Monday, May. 11, 1959

Souses' Spouses

Although the wives of heavy drinkers usually complain bitterly about their husbands' behavior, liquor can be the cement that holds the union together. Many a spouse of a souse, the University of Pittsburgh's Dr. William Browne told the A.P.A., has an unconscious need for an alcoholically incompetent mate, because only thus can she be dominant. Curing a husband of alcoholism. Dr. Browne said, may make the wife ill, even drive her to drink.

In every such case studied at two Pittsburgh clinics, the wife knew of her husband's drinking problem before marriage. ("Marriage to an alcoholic is no accident," echoed the University of North Carolina's Dr. John A. Ewing. "Some women repeat it two or three times.") Dr.
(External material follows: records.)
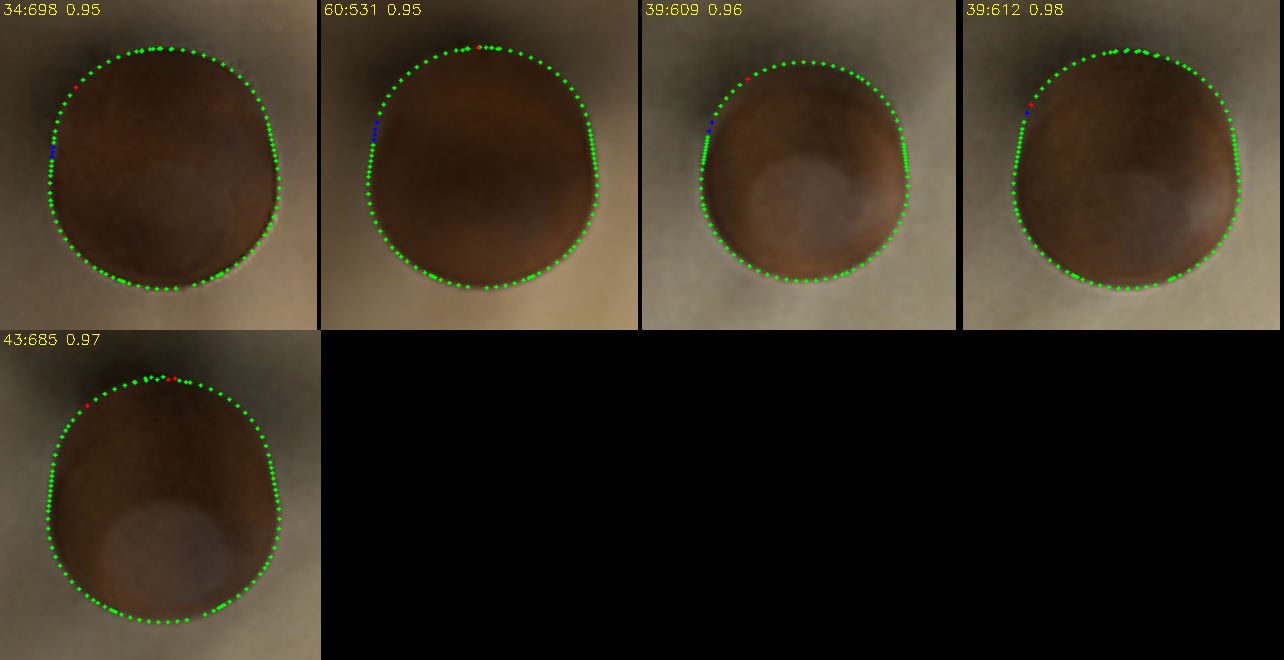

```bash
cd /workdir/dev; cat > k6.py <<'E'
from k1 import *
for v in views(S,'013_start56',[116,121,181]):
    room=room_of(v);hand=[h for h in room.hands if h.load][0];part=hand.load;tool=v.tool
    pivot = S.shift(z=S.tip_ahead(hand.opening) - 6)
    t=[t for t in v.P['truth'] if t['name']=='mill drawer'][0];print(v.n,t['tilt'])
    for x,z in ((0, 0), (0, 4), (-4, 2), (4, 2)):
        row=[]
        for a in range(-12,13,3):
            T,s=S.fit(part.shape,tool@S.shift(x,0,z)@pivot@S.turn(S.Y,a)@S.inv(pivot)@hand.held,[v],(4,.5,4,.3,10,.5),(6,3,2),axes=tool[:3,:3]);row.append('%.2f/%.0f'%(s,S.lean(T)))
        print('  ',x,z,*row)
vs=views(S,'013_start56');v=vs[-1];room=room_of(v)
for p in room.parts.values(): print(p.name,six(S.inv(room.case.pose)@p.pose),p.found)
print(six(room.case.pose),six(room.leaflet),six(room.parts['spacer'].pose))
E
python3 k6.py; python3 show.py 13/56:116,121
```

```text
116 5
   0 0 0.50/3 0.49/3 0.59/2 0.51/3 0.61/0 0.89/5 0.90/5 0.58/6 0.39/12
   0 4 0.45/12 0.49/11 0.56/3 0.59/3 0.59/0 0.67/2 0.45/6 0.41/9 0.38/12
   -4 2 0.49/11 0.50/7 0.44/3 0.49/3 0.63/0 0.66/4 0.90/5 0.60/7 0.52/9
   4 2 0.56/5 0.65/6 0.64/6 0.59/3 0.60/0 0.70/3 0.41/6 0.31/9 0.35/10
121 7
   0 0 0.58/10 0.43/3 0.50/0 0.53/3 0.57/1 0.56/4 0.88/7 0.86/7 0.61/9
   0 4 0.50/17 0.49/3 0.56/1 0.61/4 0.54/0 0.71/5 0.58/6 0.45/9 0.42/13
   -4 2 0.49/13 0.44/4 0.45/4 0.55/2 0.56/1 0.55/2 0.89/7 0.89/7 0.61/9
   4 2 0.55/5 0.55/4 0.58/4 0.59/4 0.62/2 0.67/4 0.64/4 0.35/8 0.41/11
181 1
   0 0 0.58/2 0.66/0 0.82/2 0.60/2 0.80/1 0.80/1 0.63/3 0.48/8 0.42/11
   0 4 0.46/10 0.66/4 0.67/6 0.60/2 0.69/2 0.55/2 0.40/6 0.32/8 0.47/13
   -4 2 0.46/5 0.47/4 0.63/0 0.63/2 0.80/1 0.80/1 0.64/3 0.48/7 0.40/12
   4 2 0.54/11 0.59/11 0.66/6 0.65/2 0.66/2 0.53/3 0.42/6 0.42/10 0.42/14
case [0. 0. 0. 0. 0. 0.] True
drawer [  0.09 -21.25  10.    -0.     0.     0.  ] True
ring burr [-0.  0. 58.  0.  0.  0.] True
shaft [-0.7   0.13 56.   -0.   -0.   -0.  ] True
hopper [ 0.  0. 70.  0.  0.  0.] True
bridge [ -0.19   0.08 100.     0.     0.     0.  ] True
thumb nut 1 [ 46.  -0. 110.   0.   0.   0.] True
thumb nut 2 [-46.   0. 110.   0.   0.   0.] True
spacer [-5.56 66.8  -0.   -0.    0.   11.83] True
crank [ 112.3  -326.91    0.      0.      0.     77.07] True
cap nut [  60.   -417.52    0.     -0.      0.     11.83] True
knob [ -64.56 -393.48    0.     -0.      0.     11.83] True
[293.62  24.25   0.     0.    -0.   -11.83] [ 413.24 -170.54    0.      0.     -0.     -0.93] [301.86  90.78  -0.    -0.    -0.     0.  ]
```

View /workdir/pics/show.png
Browne cited one woman of 27 who had been beaten as a child by her father, kicked out of the house at 14 by her mother, married at 20 to a drunk. She could take these buffetings, but when her husband was cured of his addiction, she deliberately provoked arguments to start his drinking again.

Another woman, 30, rarely drank herself, but when her dipsomaniac husband sobered up after periodic weeklong binges, she became so upset that she went on eating jags, gained 10 Ibs. in two weeks. ''I'd rather he drank." said she simply.
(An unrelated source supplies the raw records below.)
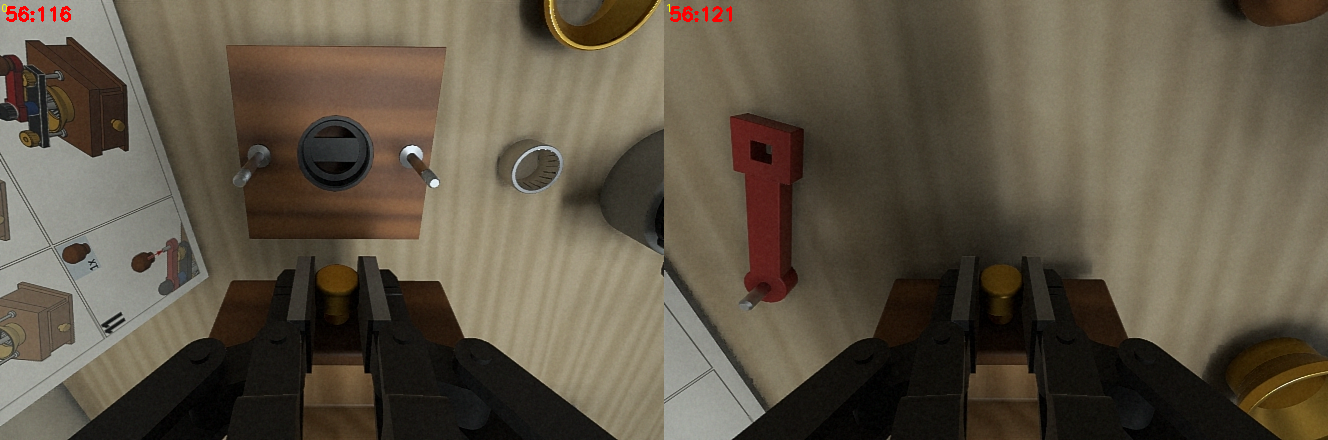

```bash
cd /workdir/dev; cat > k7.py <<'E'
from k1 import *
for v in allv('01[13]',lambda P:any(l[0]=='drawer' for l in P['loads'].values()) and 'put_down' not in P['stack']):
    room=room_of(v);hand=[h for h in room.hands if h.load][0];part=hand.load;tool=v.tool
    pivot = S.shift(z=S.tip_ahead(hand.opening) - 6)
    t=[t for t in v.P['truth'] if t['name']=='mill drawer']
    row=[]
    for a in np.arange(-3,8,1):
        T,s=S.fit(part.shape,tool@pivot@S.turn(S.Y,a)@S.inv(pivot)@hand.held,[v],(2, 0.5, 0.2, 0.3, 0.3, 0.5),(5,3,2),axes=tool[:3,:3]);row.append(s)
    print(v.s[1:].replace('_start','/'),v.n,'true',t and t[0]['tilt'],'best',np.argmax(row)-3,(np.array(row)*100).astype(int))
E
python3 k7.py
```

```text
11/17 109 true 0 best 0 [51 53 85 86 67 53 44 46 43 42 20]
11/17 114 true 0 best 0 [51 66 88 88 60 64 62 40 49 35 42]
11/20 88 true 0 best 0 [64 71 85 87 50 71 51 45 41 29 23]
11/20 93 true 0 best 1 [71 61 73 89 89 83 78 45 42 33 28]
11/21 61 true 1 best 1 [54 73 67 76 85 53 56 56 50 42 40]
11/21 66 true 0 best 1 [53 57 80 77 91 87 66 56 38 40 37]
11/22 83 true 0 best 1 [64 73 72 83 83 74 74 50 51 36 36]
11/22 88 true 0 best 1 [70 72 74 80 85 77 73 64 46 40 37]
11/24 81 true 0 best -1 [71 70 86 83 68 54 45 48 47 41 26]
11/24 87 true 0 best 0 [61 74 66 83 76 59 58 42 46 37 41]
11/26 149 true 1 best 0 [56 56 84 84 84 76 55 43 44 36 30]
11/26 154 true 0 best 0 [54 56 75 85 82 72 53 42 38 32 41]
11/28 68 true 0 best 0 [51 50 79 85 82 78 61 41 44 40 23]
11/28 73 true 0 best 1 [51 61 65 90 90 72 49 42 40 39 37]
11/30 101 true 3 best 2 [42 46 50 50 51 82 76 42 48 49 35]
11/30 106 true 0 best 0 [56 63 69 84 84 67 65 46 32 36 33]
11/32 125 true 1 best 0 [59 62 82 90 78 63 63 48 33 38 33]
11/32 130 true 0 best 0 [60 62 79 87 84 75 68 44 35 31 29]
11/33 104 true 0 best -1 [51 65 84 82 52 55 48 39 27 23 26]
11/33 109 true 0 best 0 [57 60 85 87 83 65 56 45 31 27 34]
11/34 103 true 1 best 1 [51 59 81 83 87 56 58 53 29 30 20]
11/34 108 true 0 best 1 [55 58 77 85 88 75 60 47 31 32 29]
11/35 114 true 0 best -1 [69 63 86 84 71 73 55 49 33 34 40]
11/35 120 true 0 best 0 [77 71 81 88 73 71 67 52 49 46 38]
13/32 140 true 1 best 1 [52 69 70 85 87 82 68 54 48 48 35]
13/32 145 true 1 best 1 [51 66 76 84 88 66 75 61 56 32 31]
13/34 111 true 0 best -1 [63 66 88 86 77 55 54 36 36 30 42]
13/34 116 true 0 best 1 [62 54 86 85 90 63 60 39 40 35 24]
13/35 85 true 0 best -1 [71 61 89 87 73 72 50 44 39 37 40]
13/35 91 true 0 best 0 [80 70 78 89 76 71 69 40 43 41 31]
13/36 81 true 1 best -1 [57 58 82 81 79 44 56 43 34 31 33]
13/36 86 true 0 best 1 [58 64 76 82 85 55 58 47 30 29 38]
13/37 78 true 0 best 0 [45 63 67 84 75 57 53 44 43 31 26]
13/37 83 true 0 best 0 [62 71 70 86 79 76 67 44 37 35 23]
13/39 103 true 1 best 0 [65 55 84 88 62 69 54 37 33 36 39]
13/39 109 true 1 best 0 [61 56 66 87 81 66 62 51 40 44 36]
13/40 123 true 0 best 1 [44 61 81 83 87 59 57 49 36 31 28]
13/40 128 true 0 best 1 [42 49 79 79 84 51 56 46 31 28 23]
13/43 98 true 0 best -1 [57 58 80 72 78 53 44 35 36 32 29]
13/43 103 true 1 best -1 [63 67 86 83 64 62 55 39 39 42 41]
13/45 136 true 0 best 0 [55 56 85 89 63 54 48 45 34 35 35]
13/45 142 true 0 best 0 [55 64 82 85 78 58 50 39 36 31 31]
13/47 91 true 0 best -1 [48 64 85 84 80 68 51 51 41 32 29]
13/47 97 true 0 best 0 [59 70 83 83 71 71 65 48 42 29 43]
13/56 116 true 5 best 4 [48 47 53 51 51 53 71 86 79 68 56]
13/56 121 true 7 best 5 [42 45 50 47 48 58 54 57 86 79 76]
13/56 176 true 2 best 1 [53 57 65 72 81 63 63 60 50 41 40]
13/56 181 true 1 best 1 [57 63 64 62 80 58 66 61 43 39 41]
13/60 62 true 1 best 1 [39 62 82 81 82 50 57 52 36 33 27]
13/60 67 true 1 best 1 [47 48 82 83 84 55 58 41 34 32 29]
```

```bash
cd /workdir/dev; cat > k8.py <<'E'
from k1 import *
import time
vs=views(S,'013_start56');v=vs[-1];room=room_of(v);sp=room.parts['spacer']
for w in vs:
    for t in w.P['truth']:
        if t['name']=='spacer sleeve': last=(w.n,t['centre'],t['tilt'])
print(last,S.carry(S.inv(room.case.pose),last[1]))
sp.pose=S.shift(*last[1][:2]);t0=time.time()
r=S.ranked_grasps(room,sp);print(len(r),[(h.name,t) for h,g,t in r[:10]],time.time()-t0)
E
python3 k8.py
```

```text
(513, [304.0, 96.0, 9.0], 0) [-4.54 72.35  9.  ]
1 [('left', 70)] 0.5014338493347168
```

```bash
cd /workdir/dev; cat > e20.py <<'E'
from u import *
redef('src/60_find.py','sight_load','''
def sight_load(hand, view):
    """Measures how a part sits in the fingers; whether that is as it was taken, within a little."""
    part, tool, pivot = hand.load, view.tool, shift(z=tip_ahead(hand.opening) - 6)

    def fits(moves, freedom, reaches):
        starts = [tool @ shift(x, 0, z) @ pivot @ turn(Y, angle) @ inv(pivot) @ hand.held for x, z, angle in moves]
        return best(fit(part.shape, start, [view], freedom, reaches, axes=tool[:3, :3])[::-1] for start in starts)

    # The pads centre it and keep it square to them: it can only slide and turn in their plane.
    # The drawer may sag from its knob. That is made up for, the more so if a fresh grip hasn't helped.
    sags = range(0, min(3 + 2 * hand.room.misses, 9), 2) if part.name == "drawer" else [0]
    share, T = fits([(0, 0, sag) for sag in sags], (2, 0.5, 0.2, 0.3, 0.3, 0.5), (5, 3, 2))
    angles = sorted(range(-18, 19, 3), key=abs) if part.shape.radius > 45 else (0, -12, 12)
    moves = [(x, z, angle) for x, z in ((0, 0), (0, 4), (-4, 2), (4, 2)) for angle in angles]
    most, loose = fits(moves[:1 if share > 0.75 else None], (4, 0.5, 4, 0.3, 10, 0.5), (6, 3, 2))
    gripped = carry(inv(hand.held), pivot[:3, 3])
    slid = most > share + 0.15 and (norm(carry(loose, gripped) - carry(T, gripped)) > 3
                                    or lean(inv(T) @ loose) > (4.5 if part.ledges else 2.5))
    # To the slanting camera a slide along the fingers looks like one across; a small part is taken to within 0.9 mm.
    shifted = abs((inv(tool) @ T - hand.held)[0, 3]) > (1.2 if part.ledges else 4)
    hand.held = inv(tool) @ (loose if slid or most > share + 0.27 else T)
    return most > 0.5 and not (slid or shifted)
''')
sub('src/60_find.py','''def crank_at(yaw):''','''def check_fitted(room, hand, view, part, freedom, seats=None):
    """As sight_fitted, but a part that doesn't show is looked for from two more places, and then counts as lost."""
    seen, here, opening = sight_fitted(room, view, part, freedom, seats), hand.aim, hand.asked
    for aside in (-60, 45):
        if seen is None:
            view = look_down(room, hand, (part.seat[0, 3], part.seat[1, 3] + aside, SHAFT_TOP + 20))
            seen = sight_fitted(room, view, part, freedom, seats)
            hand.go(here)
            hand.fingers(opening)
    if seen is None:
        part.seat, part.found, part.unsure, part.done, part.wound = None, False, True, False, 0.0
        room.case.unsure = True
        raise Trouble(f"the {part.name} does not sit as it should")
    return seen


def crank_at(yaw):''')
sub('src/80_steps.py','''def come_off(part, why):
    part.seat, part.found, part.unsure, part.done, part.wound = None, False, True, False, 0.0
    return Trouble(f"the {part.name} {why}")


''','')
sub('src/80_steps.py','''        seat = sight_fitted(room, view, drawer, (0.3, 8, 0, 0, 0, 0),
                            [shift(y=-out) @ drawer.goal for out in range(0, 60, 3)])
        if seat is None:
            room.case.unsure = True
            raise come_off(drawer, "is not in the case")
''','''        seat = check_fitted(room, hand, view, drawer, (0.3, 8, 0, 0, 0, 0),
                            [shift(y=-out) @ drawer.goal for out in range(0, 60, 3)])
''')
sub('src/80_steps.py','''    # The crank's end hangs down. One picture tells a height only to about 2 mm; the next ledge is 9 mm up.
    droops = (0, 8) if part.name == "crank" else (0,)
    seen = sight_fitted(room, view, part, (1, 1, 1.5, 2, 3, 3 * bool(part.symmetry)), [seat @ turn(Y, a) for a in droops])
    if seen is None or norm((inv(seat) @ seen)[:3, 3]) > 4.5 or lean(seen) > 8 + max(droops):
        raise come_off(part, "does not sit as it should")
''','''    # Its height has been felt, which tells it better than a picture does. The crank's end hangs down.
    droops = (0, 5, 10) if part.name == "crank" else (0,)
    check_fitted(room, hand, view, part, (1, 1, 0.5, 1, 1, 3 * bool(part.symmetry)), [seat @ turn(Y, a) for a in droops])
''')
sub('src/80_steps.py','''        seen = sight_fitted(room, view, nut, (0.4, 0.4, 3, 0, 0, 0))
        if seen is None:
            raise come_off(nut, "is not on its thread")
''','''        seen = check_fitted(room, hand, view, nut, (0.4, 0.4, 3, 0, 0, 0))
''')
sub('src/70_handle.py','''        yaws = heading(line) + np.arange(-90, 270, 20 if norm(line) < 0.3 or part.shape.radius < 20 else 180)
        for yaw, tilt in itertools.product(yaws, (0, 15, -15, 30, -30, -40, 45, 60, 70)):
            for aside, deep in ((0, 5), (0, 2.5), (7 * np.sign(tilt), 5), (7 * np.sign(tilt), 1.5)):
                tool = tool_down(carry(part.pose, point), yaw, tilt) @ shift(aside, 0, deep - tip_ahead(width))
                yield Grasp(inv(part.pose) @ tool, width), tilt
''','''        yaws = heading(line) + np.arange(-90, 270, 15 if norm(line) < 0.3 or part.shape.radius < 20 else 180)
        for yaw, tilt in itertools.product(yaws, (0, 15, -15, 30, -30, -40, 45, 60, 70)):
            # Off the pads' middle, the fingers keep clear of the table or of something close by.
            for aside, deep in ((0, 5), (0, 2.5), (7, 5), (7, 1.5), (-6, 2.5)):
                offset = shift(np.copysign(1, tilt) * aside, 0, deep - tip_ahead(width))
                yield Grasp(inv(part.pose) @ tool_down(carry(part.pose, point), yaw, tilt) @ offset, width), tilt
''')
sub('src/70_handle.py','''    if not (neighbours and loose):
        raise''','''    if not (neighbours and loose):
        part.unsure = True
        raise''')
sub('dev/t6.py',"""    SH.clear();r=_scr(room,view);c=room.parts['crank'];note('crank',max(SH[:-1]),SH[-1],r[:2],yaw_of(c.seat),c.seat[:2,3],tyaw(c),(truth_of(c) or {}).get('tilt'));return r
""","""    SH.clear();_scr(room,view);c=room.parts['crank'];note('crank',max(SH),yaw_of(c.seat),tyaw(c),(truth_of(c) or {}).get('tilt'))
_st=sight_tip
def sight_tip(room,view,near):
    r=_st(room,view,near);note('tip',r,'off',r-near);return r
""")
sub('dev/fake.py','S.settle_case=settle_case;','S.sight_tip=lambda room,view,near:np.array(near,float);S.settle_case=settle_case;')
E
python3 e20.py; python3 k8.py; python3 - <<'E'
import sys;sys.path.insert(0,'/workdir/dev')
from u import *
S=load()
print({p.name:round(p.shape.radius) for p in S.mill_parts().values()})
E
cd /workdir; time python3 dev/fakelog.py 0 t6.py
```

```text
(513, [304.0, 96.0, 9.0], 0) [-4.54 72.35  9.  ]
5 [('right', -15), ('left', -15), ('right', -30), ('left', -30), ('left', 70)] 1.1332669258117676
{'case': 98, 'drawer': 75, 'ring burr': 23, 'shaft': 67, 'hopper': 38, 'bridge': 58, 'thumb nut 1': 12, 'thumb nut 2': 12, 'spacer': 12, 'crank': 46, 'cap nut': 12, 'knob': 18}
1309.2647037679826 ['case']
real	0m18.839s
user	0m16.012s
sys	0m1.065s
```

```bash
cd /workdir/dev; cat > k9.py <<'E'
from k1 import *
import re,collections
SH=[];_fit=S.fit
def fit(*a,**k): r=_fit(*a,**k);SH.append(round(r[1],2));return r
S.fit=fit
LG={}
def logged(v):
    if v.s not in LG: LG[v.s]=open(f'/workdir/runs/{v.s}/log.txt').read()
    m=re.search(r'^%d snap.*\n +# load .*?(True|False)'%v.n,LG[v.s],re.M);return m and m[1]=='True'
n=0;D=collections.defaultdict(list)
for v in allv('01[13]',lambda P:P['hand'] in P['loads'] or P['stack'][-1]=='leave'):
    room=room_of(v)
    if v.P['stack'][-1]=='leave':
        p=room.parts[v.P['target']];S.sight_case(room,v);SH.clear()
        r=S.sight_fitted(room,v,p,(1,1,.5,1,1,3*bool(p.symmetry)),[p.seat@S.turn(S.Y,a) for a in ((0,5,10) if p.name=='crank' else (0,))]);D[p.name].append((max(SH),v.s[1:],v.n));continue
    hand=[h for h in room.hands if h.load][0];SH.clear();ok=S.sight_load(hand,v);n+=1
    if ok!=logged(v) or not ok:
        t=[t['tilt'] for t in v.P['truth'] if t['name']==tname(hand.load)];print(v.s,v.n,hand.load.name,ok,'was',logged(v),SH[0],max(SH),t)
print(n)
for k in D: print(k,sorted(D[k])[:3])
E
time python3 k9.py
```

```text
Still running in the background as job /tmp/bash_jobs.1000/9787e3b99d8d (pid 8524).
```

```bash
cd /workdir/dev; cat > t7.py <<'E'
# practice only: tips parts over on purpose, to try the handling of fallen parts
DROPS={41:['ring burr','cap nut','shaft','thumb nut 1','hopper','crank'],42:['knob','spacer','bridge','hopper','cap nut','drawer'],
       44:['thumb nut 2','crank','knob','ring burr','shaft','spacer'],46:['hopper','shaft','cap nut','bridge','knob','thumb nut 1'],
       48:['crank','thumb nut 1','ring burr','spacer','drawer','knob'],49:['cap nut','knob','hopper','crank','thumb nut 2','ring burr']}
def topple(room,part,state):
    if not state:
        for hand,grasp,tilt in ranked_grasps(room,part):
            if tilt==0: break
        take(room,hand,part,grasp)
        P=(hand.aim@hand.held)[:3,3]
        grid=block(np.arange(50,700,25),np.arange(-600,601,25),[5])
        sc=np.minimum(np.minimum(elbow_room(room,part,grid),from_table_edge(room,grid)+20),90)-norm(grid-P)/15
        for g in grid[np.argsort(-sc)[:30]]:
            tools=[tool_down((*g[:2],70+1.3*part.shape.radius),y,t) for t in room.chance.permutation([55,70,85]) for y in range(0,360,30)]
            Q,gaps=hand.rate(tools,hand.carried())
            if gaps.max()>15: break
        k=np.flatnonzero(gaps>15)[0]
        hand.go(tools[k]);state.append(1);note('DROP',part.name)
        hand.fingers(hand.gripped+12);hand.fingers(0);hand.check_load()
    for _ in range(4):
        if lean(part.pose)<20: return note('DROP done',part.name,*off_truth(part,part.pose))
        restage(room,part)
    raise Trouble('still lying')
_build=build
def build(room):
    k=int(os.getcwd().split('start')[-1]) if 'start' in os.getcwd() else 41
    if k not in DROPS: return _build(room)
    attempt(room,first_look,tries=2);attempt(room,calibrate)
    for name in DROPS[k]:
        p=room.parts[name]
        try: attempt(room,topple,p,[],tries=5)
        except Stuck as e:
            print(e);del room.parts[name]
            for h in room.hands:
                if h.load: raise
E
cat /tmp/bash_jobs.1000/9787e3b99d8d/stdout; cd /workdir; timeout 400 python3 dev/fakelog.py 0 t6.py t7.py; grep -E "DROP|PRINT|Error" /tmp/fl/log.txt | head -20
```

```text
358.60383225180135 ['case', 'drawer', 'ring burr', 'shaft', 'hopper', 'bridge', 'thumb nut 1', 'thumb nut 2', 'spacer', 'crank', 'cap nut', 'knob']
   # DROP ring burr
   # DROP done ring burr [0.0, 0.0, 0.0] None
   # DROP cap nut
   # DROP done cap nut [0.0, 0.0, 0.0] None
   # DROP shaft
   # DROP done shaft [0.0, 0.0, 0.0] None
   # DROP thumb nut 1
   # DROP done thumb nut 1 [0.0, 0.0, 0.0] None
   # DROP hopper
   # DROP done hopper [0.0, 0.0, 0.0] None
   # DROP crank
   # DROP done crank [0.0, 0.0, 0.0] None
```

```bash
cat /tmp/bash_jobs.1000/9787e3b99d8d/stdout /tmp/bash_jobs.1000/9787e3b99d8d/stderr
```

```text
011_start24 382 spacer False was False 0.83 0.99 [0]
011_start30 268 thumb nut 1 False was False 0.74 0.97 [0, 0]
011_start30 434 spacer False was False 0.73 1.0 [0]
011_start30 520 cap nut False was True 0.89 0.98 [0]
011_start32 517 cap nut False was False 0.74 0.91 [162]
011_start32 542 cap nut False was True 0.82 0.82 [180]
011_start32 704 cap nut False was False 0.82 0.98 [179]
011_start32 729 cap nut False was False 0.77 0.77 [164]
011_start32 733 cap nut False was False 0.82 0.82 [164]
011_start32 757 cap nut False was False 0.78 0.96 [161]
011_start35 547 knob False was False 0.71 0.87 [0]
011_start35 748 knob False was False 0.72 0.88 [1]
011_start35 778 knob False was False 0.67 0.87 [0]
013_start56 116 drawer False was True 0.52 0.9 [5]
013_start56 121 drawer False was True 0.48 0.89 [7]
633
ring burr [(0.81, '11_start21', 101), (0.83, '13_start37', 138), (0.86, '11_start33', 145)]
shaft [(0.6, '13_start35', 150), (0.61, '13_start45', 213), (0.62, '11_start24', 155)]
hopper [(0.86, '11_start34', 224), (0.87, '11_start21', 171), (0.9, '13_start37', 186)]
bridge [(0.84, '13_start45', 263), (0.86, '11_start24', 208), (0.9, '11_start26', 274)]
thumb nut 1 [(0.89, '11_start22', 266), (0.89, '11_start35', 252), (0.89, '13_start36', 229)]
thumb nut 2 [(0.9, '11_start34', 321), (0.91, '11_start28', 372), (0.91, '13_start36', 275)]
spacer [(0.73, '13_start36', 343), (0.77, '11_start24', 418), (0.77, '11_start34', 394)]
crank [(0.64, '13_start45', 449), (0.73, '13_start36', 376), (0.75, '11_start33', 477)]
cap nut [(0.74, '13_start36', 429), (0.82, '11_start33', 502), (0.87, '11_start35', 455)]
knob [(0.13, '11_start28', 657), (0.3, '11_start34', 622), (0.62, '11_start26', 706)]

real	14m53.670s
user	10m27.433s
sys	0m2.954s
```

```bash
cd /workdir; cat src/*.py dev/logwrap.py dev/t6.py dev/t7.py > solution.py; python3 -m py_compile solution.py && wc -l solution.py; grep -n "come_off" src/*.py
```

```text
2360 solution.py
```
In a third case, both man and wife were recurrent alcoholics, but always out of step: when he drank, she swore off; when he gave it up, she tippled--each partner getting a vicarious satisfaction and feeling of superiority from the other's drinking to the point of incapacity. "Alcoholism tends to preserve such marriages," said Dr. Browne. His prescription : psychiatric treatment for both partners.

Dr. Ewing agreed. Simultaneous treatment of husbands and wives at Chapel Hill has brought better results than tackling the husbands alone. But nearly all the wives have shown resistance because of unconscious motives; some have become so ill as to need hospitalization. and others have openly sabotaged the doctors' efforts to dry out their husbands.